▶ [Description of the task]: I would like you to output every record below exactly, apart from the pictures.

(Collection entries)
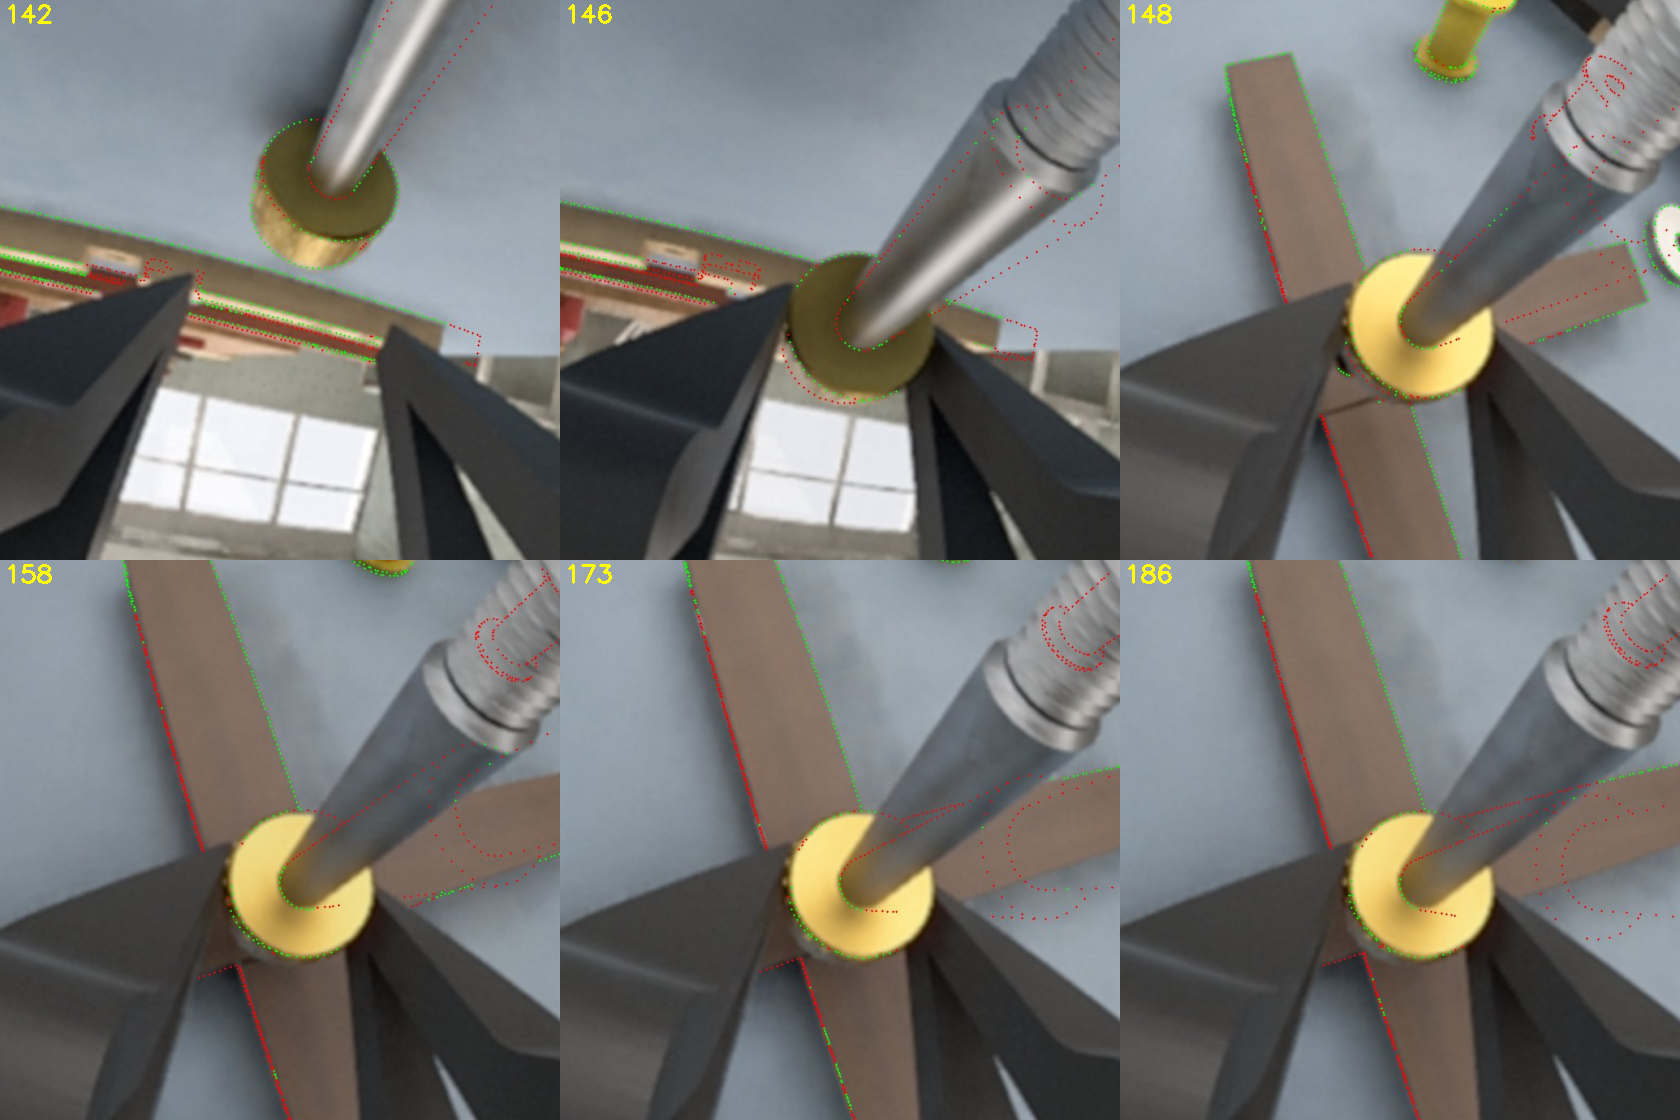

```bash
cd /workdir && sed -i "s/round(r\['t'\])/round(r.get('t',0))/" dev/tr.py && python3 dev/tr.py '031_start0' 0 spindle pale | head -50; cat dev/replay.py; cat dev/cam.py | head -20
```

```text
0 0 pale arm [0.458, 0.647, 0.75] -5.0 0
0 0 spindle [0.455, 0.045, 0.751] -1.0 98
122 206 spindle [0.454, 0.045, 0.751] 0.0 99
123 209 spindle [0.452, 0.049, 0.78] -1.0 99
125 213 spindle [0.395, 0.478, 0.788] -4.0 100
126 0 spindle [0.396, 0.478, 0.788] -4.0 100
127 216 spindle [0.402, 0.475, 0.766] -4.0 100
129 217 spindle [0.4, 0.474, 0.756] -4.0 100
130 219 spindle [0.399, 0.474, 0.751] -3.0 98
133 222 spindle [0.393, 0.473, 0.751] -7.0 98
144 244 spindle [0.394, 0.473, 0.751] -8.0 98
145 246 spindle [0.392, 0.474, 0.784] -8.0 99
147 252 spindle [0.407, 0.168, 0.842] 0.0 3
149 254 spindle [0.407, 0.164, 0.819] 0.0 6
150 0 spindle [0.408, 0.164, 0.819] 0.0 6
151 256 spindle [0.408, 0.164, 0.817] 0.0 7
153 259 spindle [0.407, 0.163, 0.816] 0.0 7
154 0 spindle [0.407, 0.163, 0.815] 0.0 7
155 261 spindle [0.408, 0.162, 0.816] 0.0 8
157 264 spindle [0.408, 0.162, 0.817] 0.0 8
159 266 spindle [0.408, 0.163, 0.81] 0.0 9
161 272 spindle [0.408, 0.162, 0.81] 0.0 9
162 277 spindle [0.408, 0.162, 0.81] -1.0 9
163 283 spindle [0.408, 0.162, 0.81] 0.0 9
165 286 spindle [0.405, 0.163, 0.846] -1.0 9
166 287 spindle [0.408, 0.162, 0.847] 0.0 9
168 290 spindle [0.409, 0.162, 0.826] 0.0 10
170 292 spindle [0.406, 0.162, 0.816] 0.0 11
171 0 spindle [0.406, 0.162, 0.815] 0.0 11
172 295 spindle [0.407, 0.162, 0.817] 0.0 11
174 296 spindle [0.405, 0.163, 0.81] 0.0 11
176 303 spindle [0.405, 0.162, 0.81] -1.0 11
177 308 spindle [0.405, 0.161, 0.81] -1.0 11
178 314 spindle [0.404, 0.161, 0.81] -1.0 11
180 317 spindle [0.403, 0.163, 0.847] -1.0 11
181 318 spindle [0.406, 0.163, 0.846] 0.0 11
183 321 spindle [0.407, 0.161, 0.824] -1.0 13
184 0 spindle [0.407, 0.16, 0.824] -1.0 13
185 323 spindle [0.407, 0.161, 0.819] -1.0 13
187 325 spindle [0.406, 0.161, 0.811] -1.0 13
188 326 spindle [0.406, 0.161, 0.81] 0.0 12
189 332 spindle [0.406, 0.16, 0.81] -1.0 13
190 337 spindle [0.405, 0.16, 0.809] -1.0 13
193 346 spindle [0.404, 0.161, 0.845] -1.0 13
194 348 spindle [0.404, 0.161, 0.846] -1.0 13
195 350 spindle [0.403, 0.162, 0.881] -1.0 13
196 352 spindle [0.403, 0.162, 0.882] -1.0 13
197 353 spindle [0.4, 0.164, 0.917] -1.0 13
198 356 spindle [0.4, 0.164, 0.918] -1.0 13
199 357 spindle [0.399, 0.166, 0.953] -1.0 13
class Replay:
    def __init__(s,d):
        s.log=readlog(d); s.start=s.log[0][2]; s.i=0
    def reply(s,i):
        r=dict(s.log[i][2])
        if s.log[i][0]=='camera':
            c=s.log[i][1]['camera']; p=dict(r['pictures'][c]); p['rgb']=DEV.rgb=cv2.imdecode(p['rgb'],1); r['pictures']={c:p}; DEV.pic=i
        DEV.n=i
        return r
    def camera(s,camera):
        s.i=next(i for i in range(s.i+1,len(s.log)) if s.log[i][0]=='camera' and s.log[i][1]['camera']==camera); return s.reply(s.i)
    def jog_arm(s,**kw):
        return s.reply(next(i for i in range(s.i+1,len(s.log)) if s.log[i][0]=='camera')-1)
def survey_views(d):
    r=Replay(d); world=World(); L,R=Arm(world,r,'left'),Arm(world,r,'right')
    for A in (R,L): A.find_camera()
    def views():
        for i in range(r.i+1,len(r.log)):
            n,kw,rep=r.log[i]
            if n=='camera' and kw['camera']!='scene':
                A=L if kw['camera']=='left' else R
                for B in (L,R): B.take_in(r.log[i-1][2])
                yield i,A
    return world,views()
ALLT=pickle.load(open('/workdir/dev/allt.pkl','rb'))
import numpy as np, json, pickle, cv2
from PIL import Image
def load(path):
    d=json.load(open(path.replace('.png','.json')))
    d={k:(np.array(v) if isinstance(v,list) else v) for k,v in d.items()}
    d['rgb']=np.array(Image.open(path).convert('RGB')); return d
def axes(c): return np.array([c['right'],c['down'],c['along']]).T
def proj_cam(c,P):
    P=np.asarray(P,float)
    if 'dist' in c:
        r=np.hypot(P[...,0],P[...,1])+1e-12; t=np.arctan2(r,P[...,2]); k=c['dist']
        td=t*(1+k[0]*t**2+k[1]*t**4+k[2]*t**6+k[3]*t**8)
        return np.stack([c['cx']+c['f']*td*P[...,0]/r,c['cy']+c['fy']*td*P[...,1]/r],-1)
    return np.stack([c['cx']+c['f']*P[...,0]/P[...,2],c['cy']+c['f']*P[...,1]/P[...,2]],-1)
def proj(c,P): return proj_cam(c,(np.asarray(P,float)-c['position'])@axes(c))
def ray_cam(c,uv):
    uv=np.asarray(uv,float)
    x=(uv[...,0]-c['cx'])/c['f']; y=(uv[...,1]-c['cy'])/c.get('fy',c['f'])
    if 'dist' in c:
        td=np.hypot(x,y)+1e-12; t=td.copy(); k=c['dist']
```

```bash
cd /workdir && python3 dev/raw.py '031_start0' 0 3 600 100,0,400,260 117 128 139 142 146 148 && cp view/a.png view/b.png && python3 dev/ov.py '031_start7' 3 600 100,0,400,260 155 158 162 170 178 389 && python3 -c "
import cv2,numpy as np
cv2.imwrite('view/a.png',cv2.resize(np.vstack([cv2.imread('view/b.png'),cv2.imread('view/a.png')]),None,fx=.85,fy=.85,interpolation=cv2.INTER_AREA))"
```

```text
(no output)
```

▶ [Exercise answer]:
```bash
cd /workdir && sed -i "s/round(r\['t'\])/round(r.get('t',0))/" dev/tr.py && python3 dev/tr.py '031_start0' 0 spindle pale | head -50; cat dev/replay.py; cat dev/cam.py | head -20
```

```text
0 0 pale arm [0.458, 0.647, 0.75] -5.0 0
0 0 spindle [0.455, 0.045, 0.751] -1.0 98
122 206 spindle [0.454, 0.045, 0.751] 0.0 99
123 209 spindle [0.452, 0.049, 0.78] -1.0 99
125 213 spindle [0.395, 0.478, 0.788] -4.0 100
126 0 spindle [0.396, 0.478, 0.788] -4.0 100
127 216 spindle [0.402, 0.475, 0.766] -4.0 100
129 217 spindle [0.4, 0.474, 0.756] -4.0 100
130 219 spindle [0.399, 0.474, 0.751] -3.0 98
133 222 spindle [0.393, 0.473, 0.751] -7.0 98
144 244 spindle [0.394, 0.473, 0.751] -8.0 98
145 246 spindle [0.392, 0.474, 0.784] -8.0 99
147 252 spindle [0.407, 0.168, 0.842] 0.0 3
149 254 spindle [0.407, 0.164, 0.819] 0.0 6
150 0 spindle [0.408, 0.164, 0.819] 0.0 6
151 256 spindle [0.408, 0.164, 0.817] 0.0 7
153 259 spindle [0.407, 0.163, 0.816] 0.0 7
154 0 spindle [0.407, 0.163, 0.815] 0.0 7
155 261 spindle [0.408, 0.162, 0.816] 0.0 8
157 264 spindle [0.408, 0.162, 0.817] 0.0 8
159 266 spindle [0.408, 0.163, 0.81] 0.0 9
161 272 spindle [0.408, 0.162, 0.81] 0.0 9
162 277 spindle [0.408, 0.162, 0.81] -1.0 9
163 283 spindle [0.408, 0.162, 0.81] 0.0 9
165 286 spindle [0.405, 0.163, 0.846] -1.0 9
166 287 spindle [0.408, 0.162, 0.847] 0.0 9
168 290 spindle [0.409, 0.162, 0.826] 0.0 10
170 292 spindle [0.406, 0.162, 0.816] 0.0 11
171 0 spindle [0.406, 0.162, 0.815] 0.0 11
172 295 spindle [0.407, 0.162, 0.817] 0.0 11
174 296 spindle [0.405, 0.163, 0.81] 0.0 11
176 303 spindle [0.405, 0.162, 0.81] -1.0 11
177 308 spindle [0.405, 0.161, 0.81] -1.0 11
178 314 spindle [0.404, 0.161, 0.81] -1.0 11
180 317 spindle [0.403, 0.163, 0.847] -1.0 11
181 318 spindle [0.406, 0.163, 0.846] 0.0 11
183 321 spindle [0.407, 0.161, 0.824] -1.0 13
184 0 spindle [0.407, 0.16, 0.824] -1.0 13
185 323 spindle [0.407, 0.161, 0.819] -1.0 13
187 325 spindle [0.406, 0.161, 0.811] -1.0 13
188 326 spindle [0.406, 0.161, 0.81] 0.0 12
189 332 spindle [0.406, 0.16, 0.81] -1.0 13
190 337 spindle [0.405, 0.16, 0.809] -1.0 13
193 346 spindle [0.404, 0.161, 0.845] -1.0 13
194 348 spindle [0.404, 0.161, 0.846] -1.0 13
195 350 spindle [0.403, 0.162, 0.881] -1.0 13
196 352 spindle [0.403, 0.162, 0.882] -1.0 13
197 353 spindle [0.4, 0.164, 0.917] -1.0 13
198 356 spindle [0.4, 0.164, 0.918] -1.0 13
199 357 spindle [0.399, 0.166, 0.953] -1.0 13
class Replay:
    def __init__(s,d):
        s.log=readlog(d); s.start=s.log[0][2]; s.i=0
    def reply(s,i):
        r=dict(s.log[i][2])
        if s.log[i][0]=='camera':
            c=s.log[i][1]['camera']; p=dict(r['pictures'][c]); p['rgb']=DEV.rgb=cv2.imdecode(p['rgb'],1); r['pictures']={c:p}; DEV.pic=i
        DEV.n=i
        return r
    def camera(s,camera):
        s.i=next(i for i in range(s.i+1,len(s.log)) if s.log[i][0]=='camera' and s.log[i][1]['camera']==camera); return s.reply(s.i)
    def jog_arm(s,**kw):
        return s.reply(next(i for i in range(s.i+1,len(s.log)) if s.log[i][0]=='camera')-1)
def survey_views(d):
    r=Replay(d); world=World(); L,R=Arm(world,r,'left'),Arm(world,r,'right')
    for A in (R,L): A.find_camera()
    def views():
        for i in range(r.i+1,len(r.log)):
            n,kw,rep=r.log[i]
            if n=='camera' and kw['camera']!='scene':
                A=L if kw['camera']=='left' else R
                for B in (L,R): B.take_in(r.log[i-1][2])
                yield i,A
    return world,views()
ALLT=pickle.load(open('/workdir/dev/allt.pkl','rb'))
import numpy as np, json, pickle, cv2
from PIL import Image
def load(path):
    d=json.load(open(path.replace('.png','.json')))
    d={k:(np.array(v) if isinstance(v,list) else v) for k,v in d.items()}
    d['rgb']=np.array(Image.open(path).convert('RGB')); return d
def axes(c): return np.array([c['right'],c['down'],c['along']]).T
def proj_cam(c,P):
    P=np.asarray(P,float)
    if 'dist' in c:
        r=np.hypot(P[...,0],P[...,1])+1e-12; t=np.arctan2(r,P[...,2]); k=c['dist']
        td=t*(1+k[0]*t**2+k[1]*t**4+k[2]*t**6+k[3]*t**8)
        return np.stack([c['cx']+c['f']*td*P[...,0]/r,c['cy']+c['fy']*td*P[...,1]/r],-1)
    return np.stack([c['cx']+c['f']*P[...,0]/P[...,2],c['cy']+c['f']*P[...,1]/P[...,2]],-1)
def proj(c,P): return proj_cam(c,(np.asarray(P,float)-c['position'])@axes(c))
def ray_cam(c,uv):
    uv=np.asarray(uv,float)
    x=(uv[...,0]-c['cx'])/c['f']; y=(uv[...,1]-c['cy'])/c.get('fy',c['f'])
    if 'dist' in c:
        td=np.hypot(x,y)+1e-12; t=td.copy(); k=c['dist']
```

```bash
cd /workdir && python3 dev/raw.py '031_start0' 0 3 600 100,0,400,260 117 128 139 142 146 148 && cp view/a.png view/b.png && python3 dev/ov.py '031_start7' 3 600 100,0,400,260 155 158 162 170 178 389 && python3 -c "
import cv2,numpy as np
cv2.imwrite('view/a.png',cv2.resize(np.vstack([cv2.imread('view/b.png'),cv2.imread('view/a.png')]),None,fx=.85,fy=.85,interpolation=cv2.INTER_AREA))"
```

```text
(no output)
```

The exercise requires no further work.